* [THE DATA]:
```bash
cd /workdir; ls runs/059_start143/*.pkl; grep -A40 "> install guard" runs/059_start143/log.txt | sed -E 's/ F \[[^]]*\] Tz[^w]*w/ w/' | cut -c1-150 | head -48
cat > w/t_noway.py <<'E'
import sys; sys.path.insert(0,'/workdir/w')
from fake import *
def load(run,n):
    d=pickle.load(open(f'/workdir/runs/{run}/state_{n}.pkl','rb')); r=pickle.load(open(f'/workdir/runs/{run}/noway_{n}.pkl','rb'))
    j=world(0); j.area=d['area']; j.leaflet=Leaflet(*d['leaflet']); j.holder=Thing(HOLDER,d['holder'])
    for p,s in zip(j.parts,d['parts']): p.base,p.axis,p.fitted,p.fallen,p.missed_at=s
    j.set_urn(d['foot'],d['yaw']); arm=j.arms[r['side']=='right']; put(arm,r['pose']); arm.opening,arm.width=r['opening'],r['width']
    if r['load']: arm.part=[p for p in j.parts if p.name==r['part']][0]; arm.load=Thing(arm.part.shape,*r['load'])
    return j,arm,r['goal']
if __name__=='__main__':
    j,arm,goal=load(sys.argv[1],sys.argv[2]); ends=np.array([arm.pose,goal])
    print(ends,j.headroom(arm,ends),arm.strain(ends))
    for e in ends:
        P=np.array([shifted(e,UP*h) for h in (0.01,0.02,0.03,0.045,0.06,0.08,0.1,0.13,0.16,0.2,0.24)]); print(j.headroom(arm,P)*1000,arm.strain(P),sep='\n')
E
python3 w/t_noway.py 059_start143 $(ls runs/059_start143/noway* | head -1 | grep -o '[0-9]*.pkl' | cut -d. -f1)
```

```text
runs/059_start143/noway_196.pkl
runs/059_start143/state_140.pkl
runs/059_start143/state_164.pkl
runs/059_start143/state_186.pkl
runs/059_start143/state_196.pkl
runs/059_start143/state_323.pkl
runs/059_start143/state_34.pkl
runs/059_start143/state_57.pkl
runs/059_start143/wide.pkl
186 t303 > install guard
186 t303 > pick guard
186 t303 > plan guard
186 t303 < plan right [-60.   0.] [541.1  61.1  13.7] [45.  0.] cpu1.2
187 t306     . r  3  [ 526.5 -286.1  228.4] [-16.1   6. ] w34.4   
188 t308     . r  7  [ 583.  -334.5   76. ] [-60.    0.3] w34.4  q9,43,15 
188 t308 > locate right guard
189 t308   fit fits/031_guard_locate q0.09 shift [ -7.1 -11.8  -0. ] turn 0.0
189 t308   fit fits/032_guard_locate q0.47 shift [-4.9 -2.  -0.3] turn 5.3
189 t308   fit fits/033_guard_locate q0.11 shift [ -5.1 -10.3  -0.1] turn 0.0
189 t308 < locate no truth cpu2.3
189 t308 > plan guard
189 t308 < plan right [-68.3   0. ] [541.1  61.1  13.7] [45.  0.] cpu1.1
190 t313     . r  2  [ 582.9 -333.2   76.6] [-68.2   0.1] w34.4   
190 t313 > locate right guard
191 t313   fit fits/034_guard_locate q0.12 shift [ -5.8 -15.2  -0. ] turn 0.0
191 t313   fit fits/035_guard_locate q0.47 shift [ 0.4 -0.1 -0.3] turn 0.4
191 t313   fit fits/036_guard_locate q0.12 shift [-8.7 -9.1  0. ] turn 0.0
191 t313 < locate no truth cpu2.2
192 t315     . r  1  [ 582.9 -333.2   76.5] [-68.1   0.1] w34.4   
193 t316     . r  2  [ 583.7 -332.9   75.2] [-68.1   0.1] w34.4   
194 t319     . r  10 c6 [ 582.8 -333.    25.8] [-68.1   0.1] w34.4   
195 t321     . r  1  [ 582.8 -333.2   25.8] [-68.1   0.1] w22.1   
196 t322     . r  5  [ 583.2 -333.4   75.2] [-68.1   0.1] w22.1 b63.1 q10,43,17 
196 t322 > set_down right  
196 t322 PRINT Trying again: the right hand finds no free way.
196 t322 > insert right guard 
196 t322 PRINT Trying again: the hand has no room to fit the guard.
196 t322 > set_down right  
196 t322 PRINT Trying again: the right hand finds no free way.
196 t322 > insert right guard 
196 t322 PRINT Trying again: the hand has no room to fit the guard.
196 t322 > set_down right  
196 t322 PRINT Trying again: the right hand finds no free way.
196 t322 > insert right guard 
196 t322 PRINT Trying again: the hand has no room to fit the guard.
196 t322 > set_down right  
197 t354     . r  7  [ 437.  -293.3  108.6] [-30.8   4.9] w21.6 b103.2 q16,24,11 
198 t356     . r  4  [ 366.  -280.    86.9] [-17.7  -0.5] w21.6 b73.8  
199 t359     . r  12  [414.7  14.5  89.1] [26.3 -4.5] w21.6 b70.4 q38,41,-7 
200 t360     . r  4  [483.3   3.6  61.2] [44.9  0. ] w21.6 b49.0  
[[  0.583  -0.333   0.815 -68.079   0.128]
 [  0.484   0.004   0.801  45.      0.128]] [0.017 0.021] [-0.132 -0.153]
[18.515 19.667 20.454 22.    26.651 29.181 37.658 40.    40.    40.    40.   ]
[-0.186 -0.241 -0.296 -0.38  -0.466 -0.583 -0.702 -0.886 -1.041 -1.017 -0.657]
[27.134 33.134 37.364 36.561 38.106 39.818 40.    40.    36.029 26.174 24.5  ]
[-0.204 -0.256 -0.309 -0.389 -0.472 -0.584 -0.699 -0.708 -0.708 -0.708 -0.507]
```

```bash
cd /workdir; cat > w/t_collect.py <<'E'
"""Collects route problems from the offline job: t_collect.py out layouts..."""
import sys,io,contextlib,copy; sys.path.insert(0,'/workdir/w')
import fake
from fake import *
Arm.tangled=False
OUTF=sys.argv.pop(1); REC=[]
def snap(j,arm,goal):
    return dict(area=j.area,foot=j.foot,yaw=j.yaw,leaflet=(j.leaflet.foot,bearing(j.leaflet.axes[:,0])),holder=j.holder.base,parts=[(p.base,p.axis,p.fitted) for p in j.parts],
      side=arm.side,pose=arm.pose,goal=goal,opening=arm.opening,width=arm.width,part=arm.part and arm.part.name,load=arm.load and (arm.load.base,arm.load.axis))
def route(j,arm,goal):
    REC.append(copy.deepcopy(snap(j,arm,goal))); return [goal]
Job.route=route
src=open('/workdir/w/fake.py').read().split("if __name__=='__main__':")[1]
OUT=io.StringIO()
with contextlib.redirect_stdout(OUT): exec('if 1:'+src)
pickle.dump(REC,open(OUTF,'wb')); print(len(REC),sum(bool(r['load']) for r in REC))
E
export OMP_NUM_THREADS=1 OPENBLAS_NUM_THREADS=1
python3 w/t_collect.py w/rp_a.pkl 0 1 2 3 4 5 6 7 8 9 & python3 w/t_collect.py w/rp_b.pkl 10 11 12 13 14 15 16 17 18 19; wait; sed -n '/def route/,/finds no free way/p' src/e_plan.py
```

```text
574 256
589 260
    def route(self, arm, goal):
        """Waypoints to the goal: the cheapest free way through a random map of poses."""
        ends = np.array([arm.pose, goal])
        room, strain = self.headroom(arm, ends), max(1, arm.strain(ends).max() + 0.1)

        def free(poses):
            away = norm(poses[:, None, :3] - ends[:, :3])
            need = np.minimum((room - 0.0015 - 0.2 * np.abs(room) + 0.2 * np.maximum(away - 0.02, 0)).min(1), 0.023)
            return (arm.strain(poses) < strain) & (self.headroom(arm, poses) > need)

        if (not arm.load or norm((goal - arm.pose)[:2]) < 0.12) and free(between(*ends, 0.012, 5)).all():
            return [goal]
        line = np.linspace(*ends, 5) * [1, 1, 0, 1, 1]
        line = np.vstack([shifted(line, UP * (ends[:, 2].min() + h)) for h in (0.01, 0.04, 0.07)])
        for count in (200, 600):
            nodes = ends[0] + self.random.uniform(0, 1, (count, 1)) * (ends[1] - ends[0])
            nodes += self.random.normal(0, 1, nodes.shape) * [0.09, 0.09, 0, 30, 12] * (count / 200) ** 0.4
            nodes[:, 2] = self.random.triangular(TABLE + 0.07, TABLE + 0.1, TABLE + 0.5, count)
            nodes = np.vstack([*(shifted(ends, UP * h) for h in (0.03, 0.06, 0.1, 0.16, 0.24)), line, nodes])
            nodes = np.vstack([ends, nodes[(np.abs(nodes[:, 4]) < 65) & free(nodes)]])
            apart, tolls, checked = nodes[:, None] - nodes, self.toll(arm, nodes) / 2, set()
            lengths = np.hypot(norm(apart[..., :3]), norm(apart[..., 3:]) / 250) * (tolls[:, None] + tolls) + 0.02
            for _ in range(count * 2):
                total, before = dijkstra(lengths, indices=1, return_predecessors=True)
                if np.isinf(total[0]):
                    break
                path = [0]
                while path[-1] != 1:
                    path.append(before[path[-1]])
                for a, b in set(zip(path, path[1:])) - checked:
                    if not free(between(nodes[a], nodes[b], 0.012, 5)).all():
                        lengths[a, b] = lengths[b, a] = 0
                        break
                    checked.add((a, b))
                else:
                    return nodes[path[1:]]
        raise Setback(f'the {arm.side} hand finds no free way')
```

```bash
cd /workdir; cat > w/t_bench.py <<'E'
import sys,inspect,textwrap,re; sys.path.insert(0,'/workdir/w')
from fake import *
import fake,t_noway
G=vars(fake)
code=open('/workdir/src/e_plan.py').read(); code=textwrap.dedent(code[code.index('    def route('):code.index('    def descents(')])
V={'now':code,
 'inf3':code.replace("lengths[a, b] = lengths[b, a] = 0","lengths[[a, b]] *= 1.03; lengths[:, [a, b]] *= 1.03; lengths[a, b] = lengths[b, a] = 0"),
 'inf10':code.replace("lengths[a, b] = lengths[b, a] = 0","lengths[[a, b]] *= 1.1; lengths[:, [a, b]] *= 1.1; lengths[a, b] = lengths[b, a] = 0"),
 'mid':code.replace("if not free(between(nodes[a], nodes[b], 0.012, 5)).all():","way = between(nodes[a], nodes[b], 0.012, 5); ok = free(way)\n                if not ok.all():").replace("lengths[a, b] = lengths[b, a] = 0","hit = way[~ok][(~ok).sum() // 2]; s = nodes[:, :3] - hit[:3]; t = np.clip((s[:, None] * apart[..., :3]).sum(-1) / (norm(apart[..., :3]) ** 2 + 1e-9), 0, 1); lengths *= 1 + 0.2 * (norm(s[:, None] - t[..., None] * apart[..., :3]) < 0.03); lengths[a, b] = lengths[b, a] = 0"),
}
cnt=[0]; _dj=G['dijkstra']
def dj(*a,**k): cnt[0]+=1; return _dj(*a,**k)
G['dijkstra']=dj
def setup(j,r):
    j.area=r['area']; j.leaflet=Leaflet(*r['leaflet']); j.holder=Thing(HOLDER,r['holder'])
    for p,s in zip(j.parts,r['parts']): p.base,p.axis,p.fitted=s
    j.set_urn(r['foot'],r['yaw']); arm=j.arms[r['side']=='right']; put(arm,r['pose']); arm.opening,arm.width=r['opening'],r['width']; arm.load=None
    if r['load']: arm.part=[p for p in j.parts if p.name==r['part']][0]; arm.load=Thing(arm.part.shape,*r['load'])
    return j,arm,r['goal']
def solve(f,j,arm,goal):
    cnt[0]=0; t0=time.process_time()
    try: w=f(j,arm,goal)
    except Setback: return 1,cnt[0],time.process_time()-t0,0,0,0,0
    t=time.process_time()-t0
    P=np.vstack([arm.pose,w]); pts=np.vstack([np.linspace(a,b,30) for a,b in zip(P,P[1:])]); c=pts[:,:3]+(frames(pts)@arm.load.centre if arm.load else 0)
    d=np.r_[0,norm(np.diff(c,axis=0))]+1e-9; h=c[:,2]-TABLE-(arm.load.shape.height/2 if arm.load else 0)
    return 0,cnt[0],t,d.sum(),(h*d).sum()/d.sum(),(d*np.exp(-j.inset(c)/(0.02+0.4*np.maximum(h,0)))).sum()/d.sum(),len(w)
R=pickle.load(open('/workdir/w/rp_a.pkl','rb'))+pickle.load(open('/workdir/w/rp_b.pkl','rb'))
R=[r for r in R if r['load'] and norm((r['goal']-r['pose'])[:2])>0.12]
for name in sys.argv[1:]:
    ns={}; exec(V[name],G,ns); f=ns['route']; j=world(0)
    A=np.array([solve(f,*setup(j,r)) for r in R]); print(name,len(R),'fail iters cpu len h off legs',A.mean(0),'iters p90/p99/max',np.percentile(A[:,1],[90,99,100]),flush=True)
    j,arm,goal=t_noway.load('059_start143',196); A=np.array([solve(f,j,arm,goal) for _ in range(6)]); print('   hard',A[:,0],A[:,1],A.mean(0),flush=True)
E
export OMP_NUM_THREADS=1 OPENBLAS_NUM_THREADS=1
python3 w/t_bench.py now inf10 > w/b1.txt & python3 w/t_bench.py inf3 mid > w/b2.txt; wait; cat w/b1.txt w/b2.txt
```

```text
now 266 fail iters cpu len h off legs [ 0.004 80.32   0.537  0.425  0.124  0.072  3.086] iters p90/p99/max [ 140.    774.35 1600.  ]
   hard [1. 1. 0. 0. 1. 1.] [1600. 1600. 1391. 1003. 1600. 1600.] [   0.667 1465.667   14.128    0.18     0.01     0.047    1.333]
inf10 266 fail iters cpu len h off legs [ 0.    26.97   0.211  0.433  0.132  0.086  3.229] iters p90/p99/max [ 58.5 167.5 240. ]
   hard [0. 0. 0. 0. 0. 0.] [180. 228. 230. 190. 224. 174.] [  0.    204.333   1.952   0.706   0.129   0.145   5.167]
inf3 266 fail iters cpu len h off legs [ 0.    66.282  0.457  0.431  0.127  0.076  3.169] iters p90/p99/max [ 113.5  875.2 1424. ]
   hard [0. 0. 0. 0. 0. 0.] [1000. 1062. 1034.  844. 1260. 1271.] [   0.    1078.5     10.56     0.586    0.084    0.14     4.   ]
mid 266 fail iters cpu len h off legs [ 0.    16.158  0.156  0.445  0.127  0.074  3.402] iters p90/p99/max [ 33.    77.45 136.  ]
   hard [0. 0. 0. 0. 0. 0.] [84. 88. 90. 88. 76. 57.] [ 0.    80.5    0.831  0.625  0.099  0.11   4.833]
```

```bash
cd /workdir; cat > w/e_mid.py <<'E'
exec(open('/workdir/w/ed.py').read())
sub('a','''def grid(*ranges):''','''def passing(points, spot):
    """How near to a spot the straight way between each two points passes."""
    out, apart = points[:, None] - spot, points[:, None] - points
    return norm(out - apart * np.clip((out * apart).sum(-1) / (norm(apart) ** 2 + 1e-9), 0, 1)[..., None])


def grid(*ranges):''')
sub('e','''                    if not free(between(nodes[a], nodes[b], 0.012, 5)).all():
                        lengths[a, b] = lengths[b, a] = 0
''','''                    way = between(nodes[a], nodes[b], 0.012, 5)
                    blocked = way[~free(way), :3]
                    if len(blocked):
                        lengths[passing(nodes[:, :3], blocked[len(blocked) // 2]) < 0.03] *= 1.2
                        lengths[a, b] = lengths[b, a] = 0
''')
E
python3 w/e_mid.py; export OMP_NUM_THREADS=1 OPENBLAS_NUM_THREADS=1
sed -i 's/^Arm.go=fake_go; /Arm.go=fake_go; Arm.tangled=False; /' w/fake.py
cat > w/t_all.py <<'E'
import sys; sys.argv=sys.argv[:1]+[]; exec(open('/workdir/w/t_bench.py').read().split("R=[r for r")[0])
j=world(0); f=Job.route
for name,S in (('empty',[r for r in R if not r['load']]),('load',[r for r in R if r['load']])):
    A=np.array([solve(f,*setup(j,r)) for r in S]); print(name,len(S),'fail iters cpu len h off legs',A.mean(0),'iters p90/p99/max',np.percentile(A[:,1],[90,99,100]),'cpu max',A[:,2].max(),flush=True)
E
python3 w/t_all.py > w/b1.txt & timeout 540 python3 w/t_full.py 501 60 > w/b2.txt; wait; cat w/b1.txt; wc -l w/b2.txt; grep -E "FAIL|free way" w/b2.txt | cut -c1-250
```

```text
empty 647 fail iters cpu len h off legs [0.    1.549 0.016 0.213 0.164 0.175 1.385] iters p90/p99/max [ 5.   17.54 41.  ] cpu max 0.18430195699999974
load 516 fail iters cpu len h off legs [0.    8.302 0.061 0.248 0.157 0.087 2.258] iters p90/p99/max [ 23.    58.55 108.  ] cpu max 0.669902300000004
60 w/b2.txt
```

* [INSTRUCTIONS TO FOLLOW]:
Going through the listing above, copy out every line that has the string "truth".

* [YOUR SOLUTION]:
189 t308 < locate no truth cpu2.3
191 t313 < locate no truth cpu2.2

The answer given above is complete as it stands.